俺は再び目蓋を閉じて、やわらかな温もりと共に、次第に眠りに堕ちた…。

 

 

――ヒャハハハッ!…やっと大暴れできるぜぇ。チーズが仕掛けてあるネズミ取りってのは…たしか、玄武楼て店だっけ…ハッ、興奮してきたぁぁあっ!!

 

 

「…ねぇ、嵐ちゃん。……キスして。」

「バッ、バカっ!何言ってんだよ!」

「…どうして?私じゃ…ダメかな…?」

「そ、そういう訳じゃねぇけど…って違う違う!俺らまだ会ったばかりだろうが!?」

「だって…私、アナタに…嵐ちゃんに一目惚れしちゃったの…もうこの気持ち、どうしようもなくて…お願い…キスして。」

「な、なんでだよ…わ、わかった。キ、キスだけだからな…。」

「……へぇ、そうなんだ、嵐。アンタ、私に連絡もしないで、そういうことやっちゃうんだ…へぇ。」

「…へっ、あ、綾乃…?!な、なんでお前ここに…違うんだって!これには何て言うか、その、浅いようで深いような浅い理由が…」

「嵐ちゃん…彼女いたんだ…私と寝たのは、カラダだけが目当てだったんだね…。」

「えぇー?!おい、ちょっと待てよ…何言ってんの、お前…あれ、美波!?どこ行くんだよ?!おいー?!」

「嵐…言い訳なんて聞きたくない…アンタを殺して私も死ぬ。一緒にお姉ちゃんのとこ…行こ?」

「ちょ、ちょっと落ち着けって!バカなマネはよせ!な?話せばわかる!撃つな!」

「嵐…アンタ、言ったよね…撃てって。」

「いや、そりゃ半年前に撃ってくれって言ったけども!今じゃねーじゃん!待……」

Bang !!

 

AM 9:25

――とっくに気付いてたけど、縁起でもねぇ夢見ちまった…なんなんだよ、あの分かりやすい修羅場のシチュエーション。カンベンしてくれ…。

額の嫌な汗を拭い、目を開けた。ベッドには俺一人だった。

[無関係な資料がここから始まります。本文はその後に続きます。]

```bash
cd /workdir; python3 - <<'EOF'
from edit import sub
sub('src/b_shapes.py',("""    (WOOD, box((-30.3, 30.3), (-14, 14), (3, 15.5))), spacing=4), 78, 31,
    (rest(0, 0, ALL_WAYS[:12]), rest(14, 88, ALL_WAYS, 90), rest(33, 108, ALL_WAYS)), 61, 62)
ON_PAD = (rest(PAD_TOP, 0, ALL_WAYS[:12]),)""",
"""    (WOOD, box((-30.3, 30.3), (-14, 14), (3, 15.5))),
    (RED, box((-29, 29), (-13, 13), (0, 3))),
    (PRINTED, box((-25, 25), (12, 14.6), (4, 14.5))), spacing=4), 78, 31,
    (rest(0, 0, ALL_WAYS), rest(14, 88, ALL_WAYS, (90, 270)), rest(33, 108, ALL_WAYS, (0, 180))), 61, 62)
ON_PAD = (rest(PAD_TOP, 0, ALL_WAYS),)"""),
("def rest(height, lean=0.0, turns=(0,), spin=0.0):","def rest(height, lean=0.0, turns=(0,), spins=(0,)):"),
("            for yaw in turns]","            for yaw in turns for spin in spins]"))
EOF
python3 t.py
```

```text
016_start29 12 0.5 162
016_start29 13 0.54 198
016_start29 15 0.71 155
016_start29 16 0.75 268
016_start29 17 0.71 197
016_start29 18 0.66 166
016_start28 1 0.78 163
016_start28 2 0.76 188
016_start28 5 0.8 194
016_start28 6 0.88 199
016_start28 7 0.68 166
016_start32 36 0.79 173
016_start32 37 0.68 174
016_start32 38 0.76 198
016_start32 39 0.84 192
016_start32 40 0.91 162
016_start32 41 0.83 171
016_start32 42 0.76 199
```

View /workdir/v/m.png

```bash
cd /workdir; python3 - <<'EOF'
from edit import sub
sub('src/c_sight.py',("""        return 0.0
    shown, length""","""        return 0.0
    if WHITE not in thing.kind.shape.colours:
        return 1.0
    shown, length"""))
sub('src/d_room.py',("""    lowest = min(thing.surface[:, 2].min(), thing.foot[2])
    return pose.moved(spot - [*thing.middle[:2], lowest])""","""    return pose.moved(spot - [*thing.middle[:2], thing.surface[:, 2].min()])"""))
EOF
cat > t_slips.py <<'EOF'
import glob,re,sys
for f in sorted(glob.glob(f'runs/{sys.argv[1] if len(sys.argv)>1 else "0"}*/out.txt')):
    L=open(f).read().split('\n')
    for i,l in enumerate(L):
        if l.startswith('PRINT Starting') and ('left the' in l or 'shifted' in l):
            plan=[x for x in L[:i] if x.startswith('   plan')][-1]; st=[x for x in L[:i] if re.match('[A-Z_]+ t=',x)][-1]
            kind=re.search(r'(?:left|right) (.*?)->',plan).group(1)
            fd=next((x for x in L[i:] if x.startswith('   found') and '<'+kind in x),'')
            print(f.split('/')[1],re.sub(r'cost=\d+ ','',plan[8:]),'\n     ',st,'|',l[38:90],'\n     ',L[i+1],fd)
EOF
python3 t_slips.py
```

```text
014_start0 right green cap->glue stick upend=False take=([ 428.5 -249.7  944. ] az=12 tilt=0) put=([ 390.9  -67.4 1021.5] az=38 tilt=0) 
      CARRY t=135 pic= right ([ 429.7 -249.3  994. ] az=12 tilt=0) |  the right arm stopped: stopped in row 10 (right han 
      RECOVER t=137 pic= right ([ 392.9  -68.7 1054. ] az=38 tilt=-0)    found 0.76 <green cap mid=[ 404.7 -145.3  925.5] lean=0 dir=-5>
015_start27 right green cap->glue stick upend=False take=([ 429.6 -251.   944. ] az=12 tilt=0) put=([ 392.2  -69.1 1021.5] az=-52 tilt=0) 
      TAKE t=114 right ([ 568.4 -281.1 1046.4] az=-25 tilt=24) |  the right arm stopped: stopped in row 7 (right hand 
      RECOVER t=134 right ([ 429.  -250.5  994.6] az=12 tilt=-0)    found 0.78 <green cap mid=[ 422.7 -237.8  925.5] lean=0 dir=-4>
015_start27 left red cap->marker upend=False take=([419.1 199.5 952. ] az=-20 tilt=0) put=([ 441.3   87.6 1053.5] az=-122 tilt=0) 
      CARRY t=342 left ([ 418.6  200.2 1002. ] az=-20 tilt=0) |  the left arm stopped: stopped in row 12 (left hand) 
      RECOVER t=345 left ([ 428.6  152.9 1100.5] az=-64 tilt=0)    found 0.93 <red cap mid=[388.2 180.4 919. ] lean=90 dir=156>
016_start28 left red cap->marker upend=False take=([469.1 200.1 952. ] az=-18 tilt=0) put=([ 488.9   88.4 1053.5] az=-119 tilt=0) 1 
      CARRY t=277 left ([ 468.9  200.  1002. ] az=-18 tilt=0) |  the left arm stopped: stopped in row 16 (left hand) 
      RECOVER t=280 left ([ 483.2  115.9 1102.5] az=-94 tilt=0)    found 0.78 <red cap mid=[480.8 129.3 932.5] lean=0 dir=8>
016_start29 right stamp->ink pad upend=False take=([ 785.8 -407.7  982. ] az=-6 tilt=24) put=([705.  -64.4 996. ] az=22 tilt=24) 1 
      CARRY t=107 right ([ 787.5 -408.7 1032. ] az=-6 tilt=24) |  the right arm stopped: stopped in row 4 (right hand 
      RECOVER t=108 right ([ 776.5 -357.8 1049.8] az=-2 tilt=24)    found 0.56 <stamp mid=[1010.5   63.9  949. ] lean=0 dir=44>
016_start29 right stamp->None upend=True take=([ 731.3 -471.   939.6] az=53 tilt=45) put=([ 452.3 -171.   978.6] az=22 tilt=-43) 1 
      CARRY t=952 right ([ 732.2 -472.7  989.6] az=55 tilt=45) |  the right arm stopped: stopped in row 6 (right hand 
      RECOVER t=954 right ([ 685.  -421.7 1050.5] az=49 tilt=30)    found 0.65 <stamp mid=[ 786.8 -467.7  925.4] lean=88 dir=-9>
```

悪夢のせいか、まるで無呼吸で血が通っていなかったような体に、ジワジワと五感が戻り始める。
すると、甘く…そして、香ばしい薫りが俺の鼻を掠めた。ゆっくりと体を起こして、部屋の中央にあるテーブルの方へと視線をやった。

「おはよう、嵐ちゃん。」

美波がテーブルの奥に肘をついて、こちらを眺めている。

「お、おはよう…」

イヤな夢のせいで直視できず、視線を落とし気味にして気付いた…目覚めたときの食欲を掻き立てる薫りの正体が。

――フレンチトースト…。

響子がよく作ってくれたフレンチトーストと同じく、パンの上にメープルシロップがほどよくかかっている。しかし、美波が響子との思い出の“おめざ”など知るはずがない。その偶然性に俺は少し、運命的なものを感じずにはいられなかった。

「早く顔洗ってこなきゃ、冷めちゃうよ?」

「あ、ああ……」

洗面台の鏡の中にいる自分に問い掛けてみた。
俺が綾乃に惹かれたのは…一体何が理由だったのだろうか。
思いがけない出来事によって失った響子と姿形が似ていたから?
響子という守りたいものを失ったことで、その矛先を見失っていた彷徨うベクトルが綾乃を見付けたことで、気持ちと共に綾乃に向いたから?
それじゃあまるで、響子の代わりでしかないじゃないか…。本当にそうなのか…綾乃を守りたいと思うのは、愛しているからなどではなく、ただ単に響子を守ることができなかった過ちを二度と繰り返したくなかったから…?

美波と出会ってしまったことで、俺の綾乃への想いは徐々にメッキが剥がれ、音もなく崩れ去ろうとしていた…。

――あ、ヤベ…綾乃に連絡するの…忘れてた。てか、電池も切れたまま充電してねーし…。